A Transformação das Molduras Sociais

Em um mundo em constante mutação, onde as distinções sociais se tornaram tão difusas quanto a fumaça que escapa de uma pizza amolecida, assistimos a um curioso espetáculo cotidiano: a interação entre Dona Florinda e o entregador de comida. Um retrato da nossa era, onde hierarquias líquidas flutuam como ondas, deixando para trás as antigas normas de etiqueta e comportamento polido. Não é mais o dinheiro que determina os contornos da sociedade, mas sim a capacidade de pedir uma refeição através de um aplicativo.

Remontando aos tempos em que os princípios da etiqueta davam as cartas, havia um teatro de formalidades que evocava uma dança social coreografada. Porém, devemos admitir que esses preceitos eram aplicados somente entre aqueles que se reconheciam como membros de uma mesma casta. A horizontalidade social, ou a falta dela, definia o escopo das boas maneiras. O grito se resguardava para a empregada, o respeito era atrelado à escritura do imóvel, e a harmonia resultava de um jogo de egos e endereços.
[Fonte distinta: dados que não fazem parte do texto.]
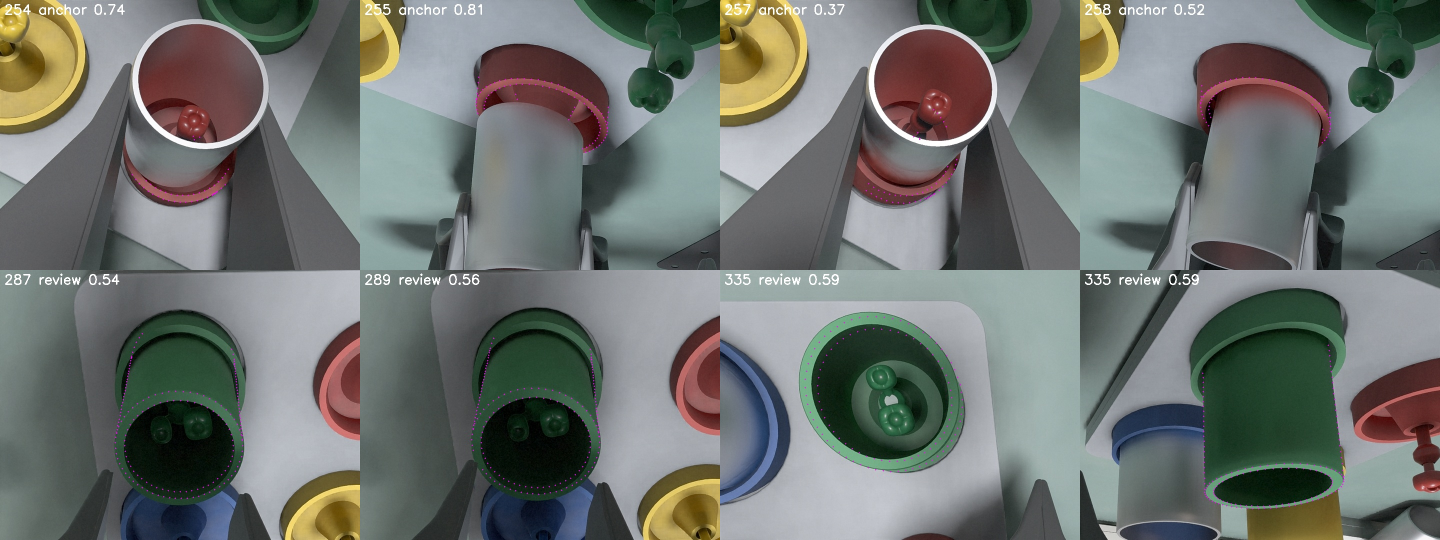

Contudo, o mundo tomou um giro inesperado, e as molduras sociais que outrora delineavam as interações desbotaram. Não é mais necessário um brasão de linhagem ou um título de nobreza para obter reserva em um restaurante caro. Hoje, um influenciador digital pode ser mais bem-visto do que um descendente de uma linhagem centenária. O neologismo "precariado" emerge para descrever aqueles que, apesar de escolarizados, se sentem inseguros e estão sempre à beira de um abismo financeiro.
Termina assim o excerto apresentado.